Moses and Aaron summoned the people in the wilderness, in their anxiety, saying, “Draw near to the LORD, for he has heard your complaining.” And as Aaron spoke, we’re told the whole congregation looked toward the wilderness—they looked out over the hot sands of the Sinai, they saw the barrenness all around them, they became conscious of their situation, caught between the past and the future. And what did they see there?  

The cloud!  

The glory, the presence of the Yahweh appeared in the cloud.  Then, Yahweh spoke to Moses and said, “I have heard the complaining of the Israelites; say to them, “At twilight you shall eat meat, and in the morning you shall have your fill of bread; then you shall know that I am the LORD your God” (Ex. 16:16:12).  

Then, indeed…that morning and this morning and tomorrow morning and the next morning and the next, on and on and on, forever and ever. Amen.

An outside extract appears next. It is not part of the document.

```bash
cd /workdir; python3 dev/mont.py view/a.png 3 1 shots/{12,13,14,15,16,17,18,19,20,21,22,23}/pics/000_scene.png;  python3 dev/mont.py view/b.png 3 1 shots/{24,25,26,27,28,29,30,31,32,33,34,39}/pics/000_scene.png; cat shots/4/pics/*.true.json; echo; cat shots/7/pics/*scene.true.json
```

Image: Anton Koberger (1440-1513), "Gathering Manna," German Bible, Nuremberg, 1483.

[1] Attributed to the American humorist Henry Wheeler Shaw (1818-1885), around 1870.
[2] See Belden C. Lane, The Solace of Fierce Landscapes: Exploring Desert and Mountain Spirituality (New York: Oxford University Press, 2007).
[3] This is a theme found throughout Brueggemann’s scholarship, but cited here.  See also Theology of the Old Testament: Testimony, Dispute, Advocacy (Minneapolis, MN: Fortress Press, 2012).
[4] John Calvin, Commentary on Exodus.
[5] Robert P. Jones, The End of White Christian America (New York: Simon and Schuster, 2016).
[6] From Walter Brueggemann’s interview with Krista Tippet at OnBeing, “The Prophetic Imagination,” aired 19th December 2013.